There is also a 14th century Black Death burial ground, many other archaeological remains as well as remains from the Royal Navy Victualling yard which occupied the site prior to the Royal Mint.

The overall scope of the site is shown in the map below where I have marked the planning application boundaries with the red line. The square indentation along the northern boundary is a BT telephone exchange. When three letter codes were used as part of the telephone number, this exchange was ROY for ROYal, due to the exchange’s location next to the Royal Mint.

The telephone exchange is apparently due to cease all operations in 2033 and to be empty the same year. Its future use will be interesting given the location of the building as being almost part of the proposed Chinese Embassy estate:

To add to the importance of the site, it is within the Tower of London Conservation Area and is also
within the boundary of the Tower of London UNESCO World Heritage Site.

The proposed embassy would not only be the largest embassy complex in the UK, but would also be China’s largest embassy in Europe, as well as being around 20% larger than their embassy in the US.

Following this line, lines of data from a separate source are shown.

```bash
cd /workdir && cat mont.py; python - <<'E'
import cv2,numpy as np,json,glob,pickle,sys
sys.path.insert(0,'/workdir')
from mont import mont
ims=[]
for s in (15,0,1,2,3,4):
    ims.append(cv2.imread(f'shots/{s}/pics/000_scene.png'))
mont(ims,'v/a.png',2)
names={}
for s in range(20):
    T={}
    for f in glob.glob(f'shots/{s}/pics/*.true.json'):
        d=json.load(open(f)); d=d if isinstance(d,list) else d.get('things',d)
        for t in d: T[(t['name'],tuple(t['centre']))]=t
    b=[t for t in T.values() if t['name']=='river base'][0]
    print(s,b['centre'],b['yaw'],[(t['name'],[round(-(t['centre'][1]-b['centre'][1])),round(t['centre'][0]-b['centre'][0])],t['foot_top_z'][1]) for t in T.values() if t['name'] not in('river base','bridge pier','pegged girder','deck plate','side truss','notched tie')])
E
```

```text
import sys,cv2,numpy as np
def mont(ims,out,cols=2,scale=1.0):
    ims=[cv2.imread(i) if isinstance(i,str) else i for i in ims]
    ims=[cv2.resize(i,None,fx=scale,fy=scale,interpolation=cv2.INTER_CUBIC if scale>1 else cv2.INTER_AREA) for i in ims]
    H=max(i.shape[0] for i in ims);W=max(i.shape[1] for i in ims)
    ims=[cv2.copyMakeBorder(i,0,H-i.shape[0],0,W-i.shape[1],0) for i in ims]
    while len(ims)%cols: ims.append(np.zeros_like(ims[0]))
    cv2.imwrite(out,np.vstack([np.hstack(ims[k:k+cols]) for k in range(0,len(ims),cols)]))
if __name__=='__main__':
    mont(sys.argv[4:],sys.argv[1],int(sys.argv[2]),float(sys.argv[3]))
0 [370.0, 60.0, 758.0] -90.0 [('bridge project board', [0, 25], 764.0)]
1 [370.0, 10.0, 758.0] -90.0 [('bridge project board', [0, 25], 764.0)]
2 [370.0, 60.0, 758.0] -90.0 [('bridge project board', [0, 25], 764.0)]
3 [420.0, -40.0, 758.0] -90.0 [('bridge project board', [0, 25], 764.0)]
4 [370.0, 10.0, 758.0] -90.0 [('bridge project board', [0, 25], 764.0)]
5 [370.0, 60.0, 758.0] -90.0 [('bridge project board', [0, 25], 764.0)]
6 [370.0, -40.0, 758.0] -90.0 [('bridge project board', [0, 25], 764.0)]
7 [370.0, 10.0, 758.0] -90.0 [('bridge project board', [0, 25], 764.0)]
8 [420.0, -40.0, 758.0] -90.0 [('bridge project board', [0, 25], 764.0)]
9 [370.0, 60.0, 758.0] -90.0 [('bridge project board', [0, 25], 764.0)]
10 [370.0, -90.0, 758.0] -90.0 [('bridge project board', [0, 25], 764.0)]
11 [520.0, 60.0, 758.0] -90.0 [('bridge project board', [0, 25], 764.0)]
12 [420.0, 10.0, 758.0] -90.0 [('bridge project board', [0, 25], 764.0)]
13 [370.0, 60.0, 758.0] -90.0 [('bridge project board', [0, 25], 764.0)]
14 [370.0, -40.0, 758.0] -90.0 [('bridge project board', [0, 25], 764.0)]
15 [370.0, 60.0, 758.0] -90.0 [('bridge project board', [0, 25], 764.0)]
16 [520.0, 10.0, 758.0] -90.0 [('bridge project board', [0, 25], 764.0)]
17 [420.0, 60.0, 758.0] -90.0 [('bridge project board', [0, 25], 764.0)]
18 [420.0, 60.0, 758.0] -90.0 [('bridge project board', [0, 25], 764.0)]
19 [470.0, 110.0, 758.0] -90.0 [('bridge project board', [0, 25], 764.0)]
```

The proposed plans for the embassy complex include some very limited public access, as well as a small area for historical information and interpretation displays and exhibits.

The planning application has been turned down by Tower Hamlets Council, and the current status is that the application has been called in by the Government and is now under review by Angela Ryaner who oversees planning matters in her role as housing secretary.

The latest from early August is that Angela Raynor has asked the Chinese to explain why parts of the building plans are greyed out and marked “redacted for security reasons”.

The Grade II listed entrance arch and lodge:

There are very valid views on whether the site should be used as an embassy for China, and also why China needs such a large complex for their London embassy, but I also think that the future use of the building shows the lack of ambition (and money) that we have as a country, for the use and redevelopment of such an important site, at a very key location.

The clustering effect of the Tower of London, Tower Bridge, St, Katherine Docks and the old Royal Mint buildings would make the site ideal for redevelopment for cultural / historical use, even with the redevelopment of some of the buildings at the rear of the estate as residential to help fund, it would preserve the listed James Johnson and Robert Smirke building and the Seaman’s Registry for public use.

It would also have been aa brilliant location for the Museum of London (although the Smithfield site is equally good), and perhaps this shows the challenge of a City where too many historic sites such as Smithfield Market, the old Customs House in Lower Thame Street etc. are looking for a future use, and in reality is an embassy so very different to the site being redeveloped with apartment blocks and hotels, which would probably be the alternative.

This was part of the original intention for the site after client funds of two real estate investment companies had purchased the site from the Crown Estate in 2010, and who then received planning permission for new retail and leisure accommodation, 1.8 acres of landscaped public space, and a large amount of high specification office space.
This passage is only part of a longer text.